La dictadura de tu bien: exijo el derecho a que me dejen en paz

Si en lugar de leerlo prefieres escucharlo, puedes hacerlo aquí:


Hay una peste silenciosa que recorre Europa, más tóxica que el mal vino y más asfixiante que un BOE en pleno agosto: la peste de la hiperlegislación paternalista. Esa que, bajo la máscara del bien común, te roba el derecho a decidir en nombre de tu supuesta protección. La nueva religión estatal no tiene santos ni dogmas: tiene reglamentos, normativas y artículos por centenares. Y todos dicen lo mismo: “No se preocupe, ciudadano, nosotros pensamos por usted”.

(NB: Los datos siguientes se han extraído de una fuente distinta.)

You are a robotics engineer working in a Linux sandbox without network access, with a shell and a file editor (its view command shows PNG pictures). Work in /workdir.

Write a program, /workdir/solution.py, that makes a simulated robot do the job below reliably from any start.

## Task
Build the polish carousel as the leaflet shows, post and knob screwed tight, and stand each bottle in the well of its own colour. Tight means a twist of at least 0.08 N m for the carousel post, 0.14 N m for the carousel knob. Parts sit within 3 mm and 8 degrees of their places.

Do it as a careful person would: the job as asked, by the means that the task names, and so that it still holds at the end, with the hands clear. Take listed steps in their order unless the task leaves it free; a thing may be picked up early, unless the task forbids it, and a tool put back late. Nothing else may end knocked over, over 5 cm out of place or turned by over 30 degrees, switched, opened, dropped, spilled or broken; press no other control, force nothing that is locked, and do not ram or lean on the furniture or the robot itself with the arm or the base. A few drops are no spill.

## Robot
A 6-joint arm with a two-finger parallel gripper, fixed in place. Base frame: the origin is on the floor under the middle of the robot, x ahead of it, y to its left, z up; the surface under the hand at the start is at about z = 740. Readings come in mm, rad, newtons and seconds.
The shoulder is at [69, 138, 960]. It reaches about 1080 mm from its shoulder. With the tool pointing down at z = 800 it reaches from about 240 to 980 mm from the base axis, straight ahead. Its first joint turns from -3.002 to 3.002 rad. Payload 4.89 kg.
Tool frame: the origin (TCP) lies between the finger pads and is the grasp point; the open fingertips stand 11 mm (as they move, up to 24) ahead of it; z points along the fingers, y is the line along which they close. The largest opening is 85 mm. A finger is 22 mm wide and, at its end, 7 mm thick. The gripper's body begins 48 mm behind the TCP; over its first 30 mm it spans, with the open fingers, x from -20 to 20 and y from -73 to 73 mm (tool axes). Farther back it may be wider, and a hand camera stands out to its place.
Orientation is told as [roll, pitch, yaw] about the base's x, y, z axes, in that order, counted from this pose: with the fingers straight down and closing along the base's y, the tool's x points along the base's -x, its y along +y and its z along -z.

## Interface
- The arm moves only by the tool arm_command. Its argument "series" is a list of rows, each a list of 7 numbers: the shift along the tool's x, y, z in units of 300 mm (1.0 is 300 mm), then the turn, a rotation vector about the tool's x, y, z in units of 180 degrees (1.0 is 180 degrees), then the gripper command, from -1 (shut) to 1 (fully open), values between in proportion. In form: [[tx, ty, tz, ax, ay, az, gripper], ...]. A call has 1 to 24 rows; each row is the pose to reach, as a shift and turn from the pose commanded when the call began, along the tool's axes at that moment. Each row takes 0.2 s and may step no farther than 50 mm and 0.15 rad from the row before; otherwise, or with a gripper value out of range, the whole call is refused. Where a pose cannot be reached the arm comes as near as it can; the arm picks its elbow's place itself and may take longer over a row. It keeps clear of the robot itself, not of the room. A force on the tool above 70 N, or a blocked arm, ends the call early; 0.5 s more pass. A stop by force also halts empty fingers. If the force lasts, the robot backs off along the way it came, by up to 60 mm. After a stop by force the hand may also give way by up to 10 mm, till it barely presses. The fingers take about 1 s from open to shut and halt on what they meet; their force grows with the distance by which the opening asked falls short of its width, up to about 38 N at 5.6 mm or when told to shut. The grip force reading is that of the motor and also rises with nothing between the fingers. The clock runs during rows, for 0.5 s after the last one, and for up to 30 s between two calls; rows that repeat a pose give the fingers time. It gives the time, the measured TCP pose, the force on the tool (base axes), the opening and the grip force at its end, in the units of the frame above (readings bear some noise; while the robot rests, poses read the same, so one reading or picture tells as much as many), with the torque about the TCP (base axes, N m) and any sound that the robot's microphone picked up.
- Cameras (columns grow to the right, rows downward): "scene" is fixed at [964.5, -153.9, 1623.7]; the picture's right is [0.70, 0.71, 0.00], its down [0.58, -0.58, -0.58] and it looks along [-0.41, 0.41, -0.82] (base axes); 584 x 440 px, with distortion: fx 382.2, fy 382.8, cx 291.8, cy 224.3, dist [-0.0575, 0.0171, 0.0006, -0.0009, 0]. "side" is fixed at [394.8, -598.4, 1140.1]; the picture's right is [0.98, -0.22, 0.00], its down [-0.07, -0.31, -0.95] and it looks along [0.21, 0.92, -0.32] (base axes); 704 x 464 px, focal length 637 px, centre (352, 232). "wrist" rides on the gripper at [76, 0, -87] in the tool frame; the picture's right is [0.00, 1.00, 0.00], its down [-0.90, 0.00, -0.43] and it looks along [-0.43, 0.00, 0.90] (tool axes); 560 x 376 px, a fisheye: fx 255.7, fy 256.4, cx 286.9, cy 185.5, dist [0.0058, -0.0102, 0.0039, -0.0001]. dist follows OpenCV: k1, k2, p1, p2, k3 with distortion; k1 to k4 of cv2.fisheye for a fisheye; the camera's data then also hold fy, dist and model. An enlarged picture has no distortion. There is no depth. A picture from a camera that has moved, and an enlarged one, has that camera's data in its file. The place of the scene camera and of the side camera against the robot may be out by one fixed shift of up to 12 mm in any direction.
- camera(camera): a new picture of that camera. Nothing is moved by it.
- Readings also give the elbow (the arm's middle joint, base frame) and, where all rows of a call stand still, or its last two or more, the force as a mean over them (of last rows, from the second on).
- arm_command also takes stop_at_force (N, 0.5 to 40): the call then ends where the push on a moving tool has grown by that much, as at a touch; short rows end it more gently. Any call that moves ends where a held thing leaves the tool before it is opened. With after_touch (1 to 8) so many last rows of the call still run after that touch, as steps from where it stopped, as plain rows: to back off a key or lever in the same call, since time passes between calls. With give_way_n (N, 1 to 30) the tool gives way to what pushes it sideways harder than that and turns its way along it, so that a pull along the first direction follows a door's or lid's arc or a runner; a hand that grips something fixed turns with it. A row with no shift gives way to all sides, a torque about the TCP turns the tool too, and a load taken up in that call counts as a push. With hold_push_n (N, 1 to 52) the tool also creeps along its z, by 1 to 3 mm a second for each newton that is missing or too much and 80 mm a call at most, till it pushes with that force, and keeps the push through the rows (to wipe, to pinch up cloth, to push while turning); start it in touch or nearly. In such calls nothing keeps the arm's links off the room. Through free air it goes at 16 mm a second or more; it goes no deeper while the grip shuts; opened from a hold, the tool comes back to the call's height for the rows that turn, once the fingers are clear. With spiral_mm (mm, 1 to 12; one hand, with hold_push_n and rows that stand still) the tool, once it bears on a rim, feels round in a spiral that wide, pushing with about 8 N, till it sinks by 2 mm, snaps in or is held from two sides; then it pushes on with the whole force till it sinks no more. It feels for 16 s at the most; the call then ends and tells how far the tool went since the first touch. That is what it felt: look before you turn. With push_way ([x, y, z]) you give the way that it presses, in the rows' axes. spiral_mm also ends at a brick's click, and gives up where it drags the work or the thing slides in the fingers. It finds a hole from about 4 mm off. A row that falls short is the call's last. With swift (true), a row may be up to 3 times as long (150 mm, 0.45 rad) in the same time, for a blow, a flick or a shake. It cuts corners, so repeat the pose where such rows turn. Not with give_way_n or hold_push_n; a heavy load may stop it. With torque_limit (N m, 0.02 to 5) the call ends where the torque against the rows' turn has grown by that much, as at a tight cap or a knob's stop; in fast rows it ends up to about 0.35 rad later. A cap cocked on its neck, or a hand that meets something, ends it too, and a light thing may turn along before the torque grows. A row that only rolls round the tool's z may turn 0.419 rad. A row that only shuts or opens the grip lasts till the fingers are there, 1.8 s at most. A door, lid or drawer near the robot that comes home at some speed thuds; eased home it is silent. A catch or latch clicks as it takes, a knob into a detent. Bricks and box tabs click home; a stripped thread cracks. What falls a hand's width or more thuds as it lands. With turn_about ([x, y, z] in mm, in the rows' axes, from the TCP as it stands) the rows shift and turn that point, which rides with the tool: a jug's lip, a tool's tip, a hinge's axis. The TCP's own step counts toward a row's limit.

Pues miren, no. No quiero que piensen por mí. No quiero que me protejan como si fuera un niño de seis años con una venda en los ojos. Quiero —y exijo— mi derecho humano a equivocarme.

Porque detrás de cada nueva ley que limita, impone o impide, hay un burócrata convencido de que sabe mejor que yo lo que me conviene. Y ese es el problema: el Estado ha dejado de ser árbitro para convertirse en tutor. Pero no un tutor sabio y generoso, no: un tutor estúpido, cargado de superioridad moral, incapaz de distinguir entre cuidar y domesticar.

Para muestra un botón: no puedo consumir determinadas sustancias porque el Estado ha decidido, con su dedo moralista, que unas son malas y otras, mágicamente, no lo son. ¿El alcohol? En cada esquina, en cada casa, en cada celebración. Clasificada como dura y con terribles efectos sociales, pero normalizada e incluso promocionada. ¿Otras? Prohibidas. ¿Por qué? Porque patata. Porque el paternalismo estatal necesita incoherencias para justificar su existencia. Quiero poder elegir —y asumir los riesgos— de lo que meto en mi cuerpo. Quiero poder consumir lo que me dé la real gana o abstenerme de todo, sin que me lo dicte una panda de burócratas con complejo de catequista.

La lista es interminable. No puedo pagar en efectivo más de mil euros porque soy automáticamente sospechoso. No puedo alquilar mi casa sin la bendición del boletín de eficiencia energética. No puedo vender una barra de pan sin que esté en una bolsa biodegradable aprobada por el espíritu santo de Bruselas. No puedo trabajar las horas que quiera, comprar leche cruda, hacer trueque…

Todo está regulado, tasado, controlado. Y con cada ley, con cada norma, con cada directiva, me van robando el espacio donde habita la libertad. Todo para protegerme, dicen. Para protegerme de mí mismo. La libertad no es hacer lo que quiero sin consecuencias, la libertad es aceptar las consecuencias de lo que elijo. Y eso, en esta Europa infantiloide, se considera un lujo peligroso.

Locke, Stuart Mill, Isaiah Berlin… todos ellos coinciden en algo esencial: el individuo debe ser el dueño de su vida, incluso si eso implica cagarla a lo grande. Lo contrario es servidumbre ilustrada. Una tiranía con sonrisa, con presupuesto estatal y con consultoras haciendo PowerPoints sobre cómo protegernos de nosotros mismos.

¿Y si no quiero? ¿Y si prefiero arriesgarme? ¿Dónde está mi cláusula de no aplicación? Quiero, exijo, poder marcar una casilla, una sola, que diga: “Gracias, pero no, dejen de legislar sobre mi vida”. Porque soy mayor de edad, pago mis impuestos y tengo derecho a vivir como me dé la puta gana mientras no joda al prójimo.

Pero no. El Leviatán contemporáneo —esa mezcla de burócrata europeo, político español y técnico de gabinete— ya ha decidido que la libertad es demasiado peligrosa para el pueblo. Que hay que envasarla, reglamentarla, pasteurizarla y repartirla con cuentagotas.

Y mientras tanto, tú y yo, los supuestos soberanos, cada día más pequeños, más tutelados, más amputados de voluntad. Ciudadanos sin soberanía. Sujetos sin sujeto.

Así que no me vengan con más leyes protectoras, ni con su ética hipócrita. Vayan ustedes a legislar sobre sus vidas. Yo ya tengo bastante con la mía.

Pero aquí sigo, libre —aunque vigilado—, con la certeza de que la verdadera democracia no es votar cada cuatro años, sino poder mandar al diablo una ley absurda sin ser tratado como un criminal.